As a consequence of genome-wide studies of copy number anomalies, mutations, gene expression, and methylation patterns, our understanding of the molecular aspects of DIPG has advanced dramatically. DIPG has been shown to have clinical and molecular characteristics that distinguish it from other juvenile and adult HGGs [2]. This revolution in our understanding of molecular characteristics, particularly those considered to be actionable therapeutic targets, has resulted in a paradigm shift in the design of new clinical trials for children with DIPG, which now aim to investigate the cancers' unique biologic characteristics. The most promising present or future therapy methods for children with DIPG are as follows:
- Inhibitors of receptor kinase
- Essential cellular pathway inhibitors
- Mechanisms of DNA repair
- Epigenetic control
- Immunotherapy Modalities for delivering drugs in new ways
References
- Warren KE, Killian K, Suuriniemi M, et al. Genomic aberrations in pediatric diffuse intrinsic pontine gliomas. Neuro Oncol. 2012;14(3):326-32.

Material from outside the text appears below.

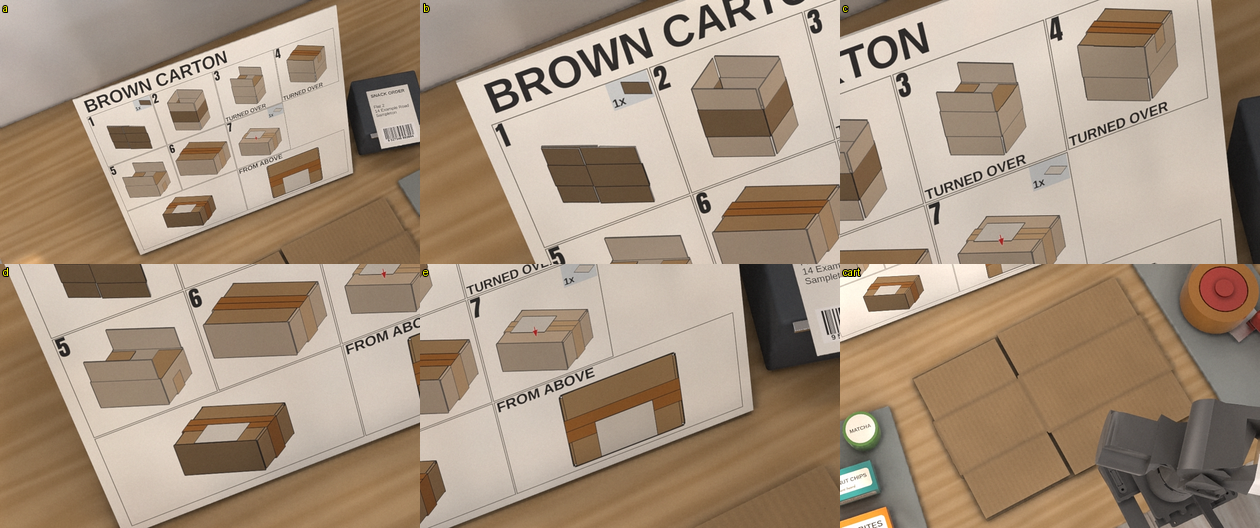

- Sturm D, Bender S, Jones DTW, et al. Paediatric and adult glioblastoma: multiform (epi)genomic culprits emerge. Nat Rev Cancer. 2014;14(3):92-107.
- Barkovich AJ, Krischer J, Kun LE, et al. Brain stem gliomas: a classification system based on magnetic resonance imaging. Pediatr Neurosurg. 1990;16(2):73-83.
- Fontebasso AM, Papillon-Cavanagh S, Schwartzentruber J, et al. Recurrent somatic mutations in ACVR1 in pediatric midline high-grade astrocytoma. Nat Genet. 2014;46(5):462-466.
- Khuong-Quang D-A, Buczkowicz P, Rakopoulos P, et al. K27M mutation in histone H3.3 defines clinically and biologically distinct subgroups of pediatric diffuse intrinsic pontine gliomas. Acta Neuropathol. 2012;124(3):439-447.
- Walker DA, Liu J, Kieran M, et al. A multi-disciplinary consensus statement concerning surgical approaches to low-grade, high-grade astrocytomas and diffuse intrinsic pontine gliomas in childhood (CPN Paris 2011) using the Delphi method. Neuro Oncol. 2013;15(4):462-468.
- Hargrave D, Bartels U, Bouffet E. Diffuse brainstem glioma in children: critical review of clinical trials. Lancet Oncol. 2006;7(3):241-248.